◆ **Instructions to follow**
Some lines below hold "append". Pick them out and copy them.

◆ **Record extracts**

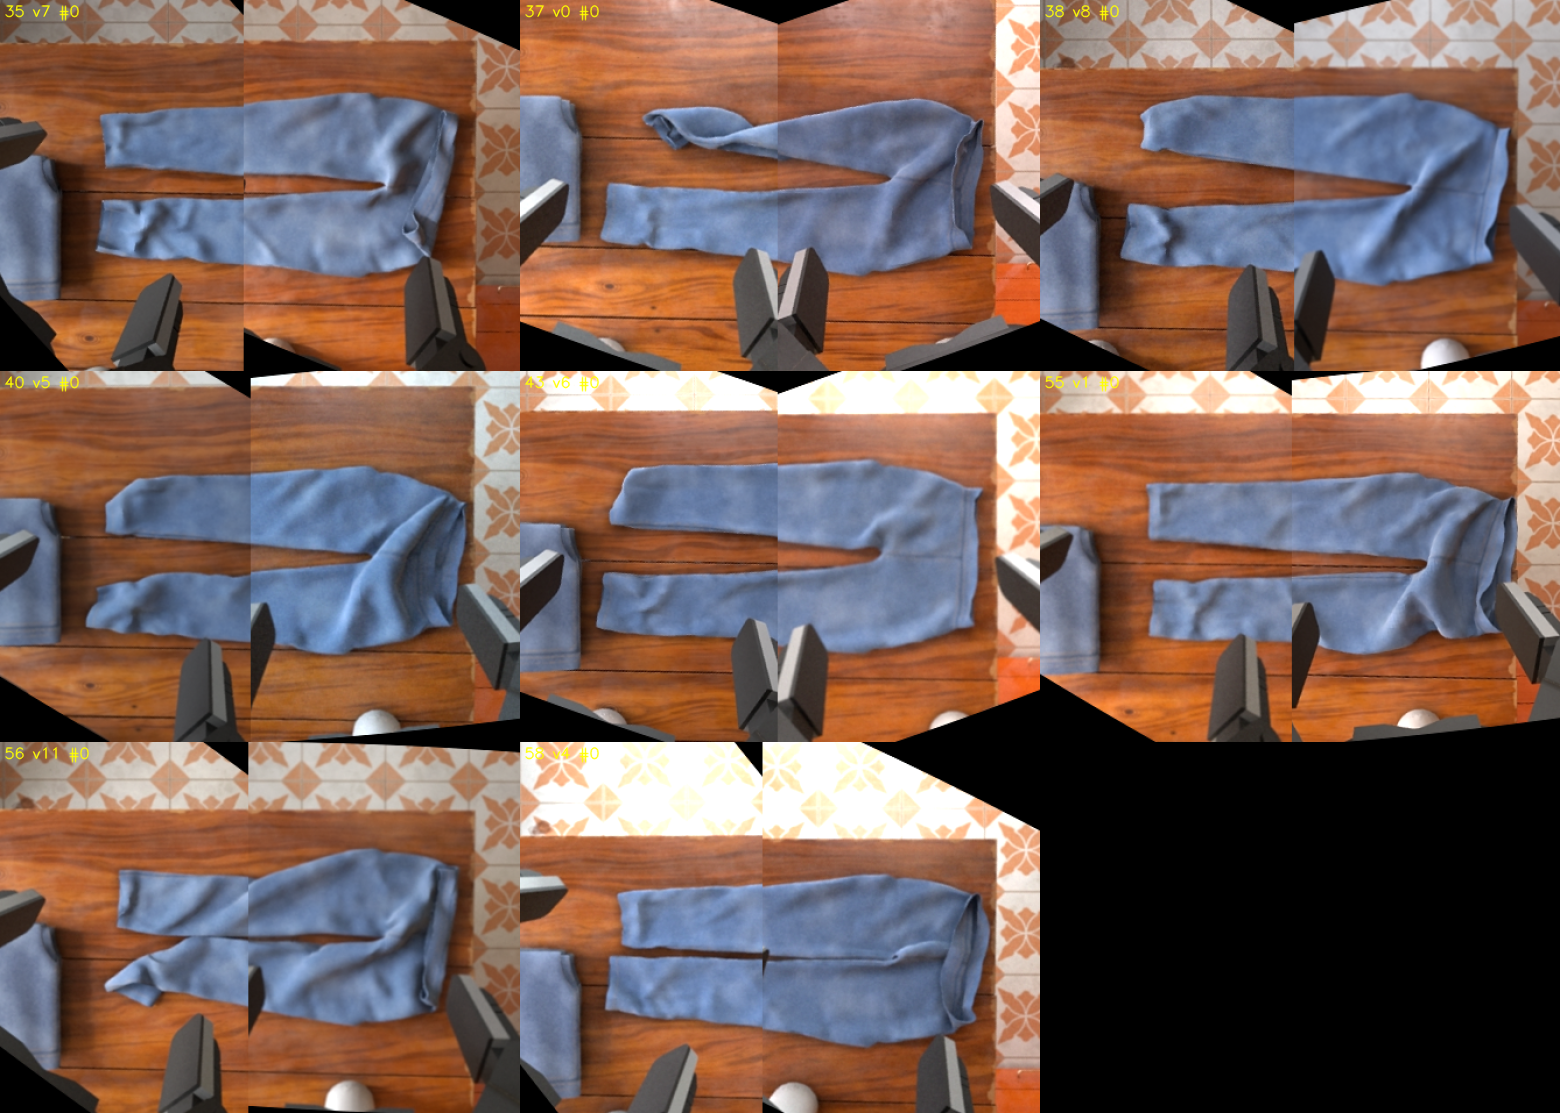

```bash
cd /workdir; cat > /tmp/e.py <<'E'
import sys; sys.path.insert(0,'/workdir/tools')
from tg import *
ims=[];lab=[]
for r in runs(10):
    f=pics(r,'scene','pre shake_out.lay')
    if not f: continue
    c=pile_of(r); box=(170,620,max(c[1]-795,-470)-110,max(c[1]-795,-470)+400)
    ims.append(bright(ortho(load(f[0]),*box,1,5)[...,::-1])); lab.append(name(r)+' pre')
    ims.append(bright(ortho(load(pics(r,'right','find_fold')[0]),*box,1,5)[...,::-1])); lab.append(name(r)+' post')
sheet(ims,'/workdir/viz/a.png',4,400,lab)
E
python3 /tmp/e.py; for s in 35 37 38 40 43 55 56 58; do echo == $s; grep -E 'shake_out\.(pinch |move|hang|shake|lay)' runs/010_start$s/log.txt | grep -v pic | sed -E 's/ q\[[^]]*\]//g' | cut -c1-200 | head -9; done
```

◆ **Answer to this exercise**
    ims.append(bright(ortho(load(f[0]),*box,1,5)[...,::-1])); lab.append(name(r)+' pre')
    ims.append(bright(ortho(load(pics(r,'right','find_fold')[0]),*box,1,5)[...,::-1])); lab.append(name(r)+' post')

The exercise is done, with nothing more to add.